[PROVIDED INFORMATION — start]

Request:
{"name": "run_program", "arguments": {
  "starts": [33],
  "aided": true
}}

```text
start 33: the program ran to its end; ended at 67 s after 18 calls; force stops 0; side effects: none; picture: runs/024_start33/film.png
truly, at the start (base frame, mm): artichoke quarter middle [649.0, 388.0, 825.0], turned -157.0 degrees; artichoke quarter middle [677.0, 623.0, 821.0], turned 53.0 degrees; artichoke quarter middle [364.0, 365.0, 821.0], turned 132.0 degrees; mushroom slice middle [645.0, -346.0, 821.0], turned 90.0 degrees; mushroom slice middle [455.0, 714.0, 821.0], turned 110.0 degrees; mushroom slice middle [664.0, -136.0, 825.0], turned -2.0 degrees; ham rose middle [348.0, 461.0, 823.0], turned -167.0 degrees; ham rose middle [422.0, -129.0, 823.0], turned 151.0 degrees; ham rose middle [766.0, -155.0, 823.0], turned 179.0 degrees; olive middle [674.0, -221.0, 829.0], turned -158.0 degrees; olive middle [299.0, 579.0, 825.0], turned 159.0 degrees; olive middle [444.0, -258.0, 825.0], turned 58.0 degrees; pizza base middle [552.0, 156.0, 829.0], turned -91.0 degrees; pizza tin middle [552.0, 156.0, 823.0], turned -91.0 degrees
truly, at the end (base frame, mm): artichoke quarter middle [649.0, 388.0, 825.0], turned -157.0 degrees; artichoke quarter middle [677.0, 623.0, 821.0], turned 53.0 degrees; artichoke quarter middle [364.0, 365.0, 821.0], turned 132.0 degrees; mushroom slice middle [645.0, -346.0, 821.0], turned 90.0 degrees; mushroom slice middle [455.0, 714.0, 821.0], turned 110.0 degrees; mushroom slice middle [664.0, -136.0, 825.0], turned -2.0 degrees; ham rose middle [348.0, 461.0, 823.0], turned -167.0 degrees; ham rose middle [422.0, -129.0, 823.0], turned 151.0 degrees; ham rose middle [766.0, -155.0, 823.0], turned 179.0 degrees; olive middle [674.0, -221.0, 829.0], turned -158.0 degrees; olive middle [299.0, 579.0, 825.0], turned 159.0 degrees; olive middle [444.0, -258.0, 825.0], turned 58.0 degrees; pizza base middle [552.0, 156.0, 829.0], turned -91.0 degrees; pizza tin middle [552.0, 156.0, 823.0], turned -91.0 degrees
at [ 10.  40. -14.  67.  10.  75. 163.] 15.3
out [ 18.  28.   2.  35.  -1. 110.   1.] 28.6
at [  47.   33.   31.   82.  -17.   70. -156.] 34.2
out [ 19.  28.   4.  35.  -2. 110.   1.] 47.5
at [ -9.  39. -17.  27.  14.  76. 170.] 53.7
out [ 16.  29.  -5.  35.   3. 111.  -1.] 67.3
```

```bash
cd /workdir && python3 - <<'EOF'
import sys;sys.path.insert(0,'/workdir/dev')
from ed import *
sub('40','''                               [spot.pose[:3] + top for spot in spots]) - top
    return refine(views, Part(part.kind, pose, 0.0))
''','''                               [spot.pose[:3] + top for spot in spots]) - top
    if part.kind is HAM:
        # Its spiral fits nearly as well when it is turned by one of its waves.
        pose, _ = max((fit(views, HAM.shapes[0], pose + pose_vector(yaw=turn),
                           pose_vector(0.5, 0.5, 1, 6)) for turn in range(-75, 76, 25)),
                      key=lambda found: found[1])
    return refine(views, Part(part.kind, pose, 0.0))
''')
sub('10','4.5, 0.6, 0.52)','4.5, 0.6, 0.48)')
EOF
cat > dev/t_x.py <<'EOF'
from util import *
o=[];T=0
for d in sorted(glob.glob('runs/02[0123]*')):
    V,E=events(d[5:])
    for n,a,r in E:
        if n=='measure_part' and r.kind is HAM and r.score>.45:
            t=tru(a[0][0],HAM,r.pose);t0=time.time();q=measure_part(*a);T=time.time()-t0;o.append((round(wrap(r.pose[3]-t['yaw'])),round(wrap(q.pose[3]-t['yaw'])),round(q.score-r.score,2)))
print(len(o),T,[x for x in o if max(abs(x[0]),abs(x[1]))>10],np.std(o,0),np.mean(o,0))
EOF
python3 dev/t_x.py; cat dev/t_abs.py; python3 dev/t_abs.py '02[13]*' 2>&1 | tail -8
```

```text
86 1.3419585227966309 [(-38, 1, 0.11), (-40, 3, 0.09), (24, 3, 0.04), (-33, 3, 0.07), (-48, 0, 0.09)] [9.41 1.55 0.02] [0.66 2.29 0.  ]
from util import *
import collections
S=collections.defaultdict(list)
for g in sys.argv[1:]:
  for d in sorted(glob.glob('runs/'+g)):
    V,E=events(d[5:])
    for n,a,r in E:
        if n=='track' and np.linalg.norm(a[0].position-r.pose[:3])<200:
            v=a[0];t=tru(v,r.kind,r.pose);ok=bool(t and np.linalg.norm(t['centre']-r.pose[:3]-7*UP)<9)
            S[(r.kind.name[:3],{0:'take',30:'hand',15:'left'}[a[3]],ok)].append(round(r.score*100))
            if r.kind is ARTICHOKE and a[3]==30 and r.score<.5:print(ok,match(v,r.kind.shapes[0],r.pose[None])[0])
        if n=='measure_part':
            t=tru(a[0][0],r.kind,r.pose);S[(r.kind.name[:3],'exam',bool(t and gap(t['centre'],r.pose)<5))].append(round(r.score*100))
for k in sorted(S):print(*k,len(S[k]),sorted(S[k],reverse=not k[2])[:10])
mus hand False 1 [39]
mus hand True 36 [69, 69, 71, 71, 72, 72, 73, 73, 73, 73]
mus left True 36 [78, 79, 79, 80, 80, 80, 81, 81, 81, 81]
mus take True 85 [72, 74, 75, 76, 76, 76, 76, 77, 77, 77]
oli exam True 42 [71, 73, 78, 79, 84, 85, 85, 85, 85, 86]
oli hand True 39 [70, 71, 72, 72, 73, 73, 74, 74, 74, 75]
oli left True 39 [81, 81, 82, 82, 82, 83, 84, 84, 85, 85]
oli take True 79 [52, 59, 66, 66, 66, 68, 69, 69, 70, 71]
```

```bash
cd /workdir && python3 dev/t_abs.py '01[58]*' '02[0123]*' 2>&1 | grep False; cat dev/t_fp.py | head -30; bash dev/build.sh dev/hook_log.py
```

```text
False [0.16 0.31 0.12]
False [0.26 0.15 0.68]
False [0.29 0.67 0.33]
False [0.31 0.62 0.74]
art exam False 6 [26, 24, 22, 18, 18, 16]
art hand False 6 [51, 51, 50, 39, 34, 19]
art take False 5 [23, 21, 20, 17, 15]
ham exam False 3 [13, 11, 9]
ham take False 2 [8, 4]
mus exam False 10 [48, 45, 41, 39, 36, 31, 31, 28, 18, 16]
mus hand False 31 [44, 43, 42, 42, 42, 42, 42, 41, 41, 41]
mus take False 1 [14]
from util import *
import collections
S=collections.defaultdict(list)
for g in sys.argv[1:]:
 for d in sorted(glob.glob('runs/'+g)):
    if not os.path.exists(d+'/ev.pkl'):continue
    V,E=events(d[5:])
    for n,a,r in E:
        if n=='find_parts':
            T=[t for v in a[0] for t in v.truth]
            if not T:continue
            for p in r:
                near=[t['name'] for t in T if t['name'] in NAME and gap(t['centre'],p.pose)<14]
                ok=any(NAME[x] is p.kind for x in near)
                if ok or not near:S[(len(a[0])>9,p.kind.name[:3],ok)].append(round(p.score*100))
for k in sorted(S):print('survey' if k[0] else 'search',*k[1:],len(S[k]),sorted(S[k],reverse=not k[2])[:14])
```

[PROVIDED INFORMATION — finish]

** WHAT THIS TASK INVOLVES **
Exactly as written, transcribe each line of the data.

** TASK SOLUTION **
Request:
{"name": "run_program", "arguments": {
  "starts": [33],
  "aided": true
}}

```text
start 33: the program ran to its end; ended at 67 s after 18 calls; force stops 0; side effects: none; picture: runs/024_start33/film.png
truly, at the start (base frame, mm): artichoke quarter middle [649.0, 388.0, 825.0], turned -157.0 degrees; artichoke quarter middle [677.0, 623.0, 821.0], turned 53.0 degrees; artichoke quarter middle [364.0, 365.0, 821.0], turned 132.0 degrees; mushroom slice middle [645.0, -346.0, 821.0], turned 90.0 degrees; mushroom slice middle [455.0, 714.0, 821.0], turned 110.0 degrees; mushroom slice middle [664.0, -136.0, 825.0], turned -2.0 degrees; ham rose middle [348.0, 461.0, 823.0], turned -167.0 degrees; ham rose middle [422.0, -129.0, 823.0], turned 151.0 degrees; ham rose middle [766.0, -155.0, 823.0], turned 179.0 degrees; olive middle [674.0, -221.0, 829.0], turned -158.0 degrees; olive middle [299.0, 579.0, 825.0], turned 159.0 degrees; olive middle [444.0, -258.0, 825.0], turned 58.0 degrees; pizza base middle [552.0, 156.0, 829.0], turned -91.0 degrees; pizza tin middle [552.0, 156.0, 823.0], turned -91.0 degrees
truly, at the end (base frame, mm): artichoke quarter middle [649.0, 388.0, 825.0], turned -157.0 degrees; artichoke quarter middle [677.0, 623.0, 821.0], turned 53.0 degrees; artichoke quarter middle [364.0, 365.0, 821.0], turned 132.0 degrees; mushroom slice middle [645.0, -346.0, 821.0], turned 90.0 degrees; mushroom slice middle [455.0, 714.0, 821.0], turned 110.0 degrees; mushroom slice middle [664.0, -136.0, 825.0], turned -2.0 degrees; ham rose middle [348.0, 461.0, 823.0], turned -167.0 degrees; ham rose middle [422.0, -129.0, 823.0], turned 151.0 degrees; ham rose middle [766.0, -155.0, 823.0], turned 179.0 degrees; olive middle [674.0, -221.0, 829.0], turned -158.0 degrees; olive middle [299.0, 579.0, 825.0], turned 159.0 degrees; olive middle [444.0, -258.0, 825.0], turned 58.0 degrees; pizza base middle [552.0, 156.0, 829.0], turned -91.0 degrees; pizza tin middle [552.0, 156.0, 823.0], turned -91.0 degrees
at [ 10.  40. -14.  67.  10.  75. 163.] 15.3
out [ 18.  28.   2.  35.  -1. 110.   1.] 28.6
at [  47.   33.   31.   82.  -17.   70. -156.] 34.2
out [ 19.  28.   4.  35.  -2. 110.   1.] 47.5
at [ -9.  39. -17.  27.  14.  76. 170.] 53.7
out [ 16.  29.  -5.  35.   3. 111.  -1.] 67.3
```

```bash
cd /workdir && python3 - <<'EOF'
import sys;sys.path.insert(0,'/workdir/dev')
from ed import *
sub('40','''                               [spot.pose[:3] + top for spot in spots]) - top
    return refine(views, Part(part.kind, pose, 0.0))
''','''                               [spot.pose[:3] + top for spot in spots]) - top
    if part.kind is HAM:
        # Its spiral fits nearly as well when it is turned by one of its waves.
        pose, _ = max((fit(views, HAM.shapes[0], pose + pose_vector(yaw=turn),
                           pose_vector(0.5, 0.5, 1, 6)) for turn in range(-75, 76, 25)),
                      key=lambda found: found[1])
    return refine(views, Part(part.kind, pose, 0.0))
''')
sub('10','4.5, 0.6, 0.52)','4.5, 0.6, 0.48)')
EOF
cat > dev/t_x.py <<'EOF'
from util import *
o=[];T=0
for d in sorted(glob.glob('runs/02[0123]*')):
    V,E=events(d[5:])
    for n,a,r in E:
        if n=='measure_part' and r.kind is HAM and r.score>.45:
            t=tru(a[0][0],HAM,r.pose);t0=time.time();q=measure_part(*a);T=time.time()-t0;o.append((round(wrap(r.pose[3]-t['yaw'])),round(wrap(q.pose[3]-t['yaw'])),round(q.score-r.score,2)))
print(len(o),T,[x for x in o if max(abs(x[0]),abs(x[1]))>10],np.std(o,0),np.mean(o,0))
EOF
python3 dev/t_x.py; cat dev/t_abs.py; python3 dev/t_abs.py '02[13]*' 2>&1 | tail -8
```

```text
86 1.3419585227966309 [(-38, 1, 0.11), (-40, 3, 0.09), (24, 3, 0.04), (-33, 3, 0.07), (-48, 0, 0.09)] [9.41 1.55 0.02] [0.66 2.29 0.  ]
from util import *
import collections
S=collections.defaultdict(list)
for g in sys.argv[1:]:
  for d in sorted(glob.glob('runs/'+g)):
    V,E=events(d[5:])
    for n,a,r in E:
        if n=='track' and np.linalg.norm(a[0].position-r.pose[:3])<200:
            v=a[0];t=tru(v,r.kind,r.pose);ok=bool(t and np.linalg.norm(t['centre']-r.pose[:3]-7*UP)<9)
            S[(r.kind.name[:3],{0:'take',30:'hand',15:'left'}[a[3]],ok)].append(round(r.score*100))
            if r.kind is ARTICHOKE and a[3]==30 and r.score<.5:print(ok,match(v,r.kind.shapes[0],r.pose[None])[0])
        if n=='measure_part':
            t=tru(a[0][0],r.kind,r.pose);S[(r.kind.name[:3],'exam',bool(t and gap(t['centre'],r.pose)<5))].append(round(r.score*100))
for k in sorted(S):print(*k,len(S[k]),sorted(S[k],reverse=not k[2])[:10])
mus hand False 1 [39]
mus hand True 36 [69, 69, 71, 71, 72, 72, 73, 73, 73, 73]
mus left True 36 [78, 79, 79, 80, 80, 80, 81, 81, 81, 81]
mus take True 85 [72, 74, 75, 76, 76, 76, 76, 77, 77, 77]
oli exam True 42 [71, 73, 78, 79, 84, 85, 85, 85, 85, 86]
oli hand True 39 [70, 71, 72, 72, 73, 73, 74, 74, 74, 75]
oli left True 39 [81, 81, 82, 82, 82, 83, 84, 84, 85, 85]
oli take True 79 [52, 59, 66, 66, 66, 68, 69, 69, 70, 71]
```

```bash
cd /workdir && python3 dev/t_abs.py '01[58]*' '02[0123]*' 2>&1 | grep False; cat dev/t_fp.py | head -30; bash dev/build.sh dev/hook_log.py
```

```text
False [0.16 0.31 0.12]
False [0.26 0.15 0.68]
False [0.29 0.67 0.33]
False [0.31 0.62 0.74]
art exam False 6 [26, 24, 22, 18, 18, 16]
art hand False 6 [51, 51, 50, 39, 34, 19]
art take False 5 [23, 21, 20, 17, 15]
ham exam False 3 [13, 11, 9]
ham take False 2 [8, 4]
mus exam False 10 [48, 45, 41, 39, 36, 31, 31, 28, 18, 16]
mus hand False 31 [44, 43, 42, 42, 42, 42, 42, 41, 41, 41]
mus take False 1 [14]
from util import *
import collections
S=collections.defaultdict(list)
for g in sys.argv[1:]:
 for d in sorted(glob.glob('runs/'+g)):
    if not os.path.exists(d+'/ev.pkl'):continue
    V,E=events(d[5:])
    for n,a,r in E:
        if n=='find_parts':
            T=[t for v in a[0] for t in v.truth]
            if not T:continue
            for p in r:
                near=[t['name'] for t in T if t['name'] in NAME and gap(t['centre'],p.pose)<14]
                ok=any(NAME[x] is p.kind for x in near)
                if ok or not near:S[(len(a[0])>9,p.kind.name[:3],ok)].append(round(p.score*100))
for k in sorted(S):print('survey' if k[0] else 'search',*k[1:],len(S[k]),sorted(S[k],reverse=not k[2])[:14])
```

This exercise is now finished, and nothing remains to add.